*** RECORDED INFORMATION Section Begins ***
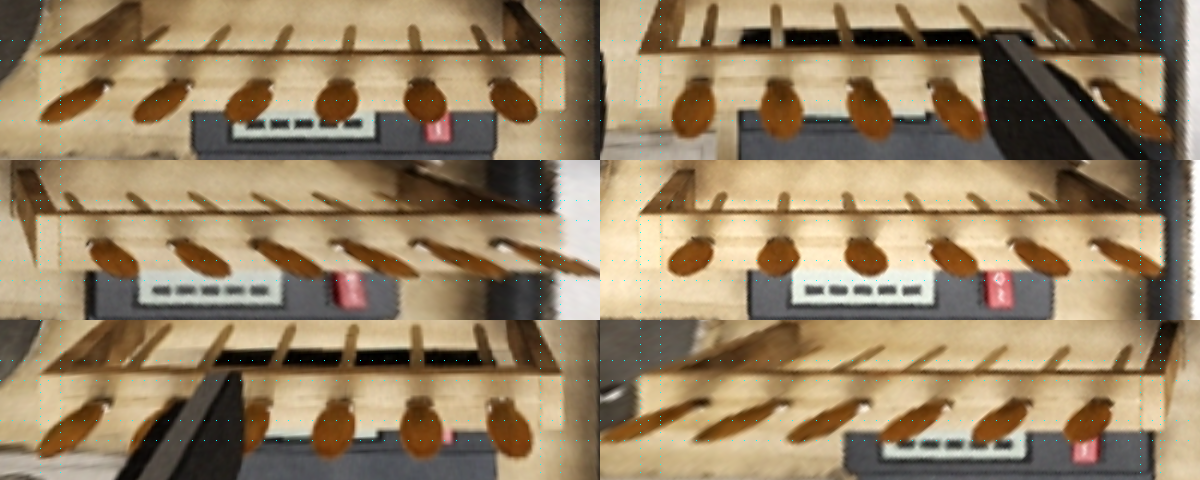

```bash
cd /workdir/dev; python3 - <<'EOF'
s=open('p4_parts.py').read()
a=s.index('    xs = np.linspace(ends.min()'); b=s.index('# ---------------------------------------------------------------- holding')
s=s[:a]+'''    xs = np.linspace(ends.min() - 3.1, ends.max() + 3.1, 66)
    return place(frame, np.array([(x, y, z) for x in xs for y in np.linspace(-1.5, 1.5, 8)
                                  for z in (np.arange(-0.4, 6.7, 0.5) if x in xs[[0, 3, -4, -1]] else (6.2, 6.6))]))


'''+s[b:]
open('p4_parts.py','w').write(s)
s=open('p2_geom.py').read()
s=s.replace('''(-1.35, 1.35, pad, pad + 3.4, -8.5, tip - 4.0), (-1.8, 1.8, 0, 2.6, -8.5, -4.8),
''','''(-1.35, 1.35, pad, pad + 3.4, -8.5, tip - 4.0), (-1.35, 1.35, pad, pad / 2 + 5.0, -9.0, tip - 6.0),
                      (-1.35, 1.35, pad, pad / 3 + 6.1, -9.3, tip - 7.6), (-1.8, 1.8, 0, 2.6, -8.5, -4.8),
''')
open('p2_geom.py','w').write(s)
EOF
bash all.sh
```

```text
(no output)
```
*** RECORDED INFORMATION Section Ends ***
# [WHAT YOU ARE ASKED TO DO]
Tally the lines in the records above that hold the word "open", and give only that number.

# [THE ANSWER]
4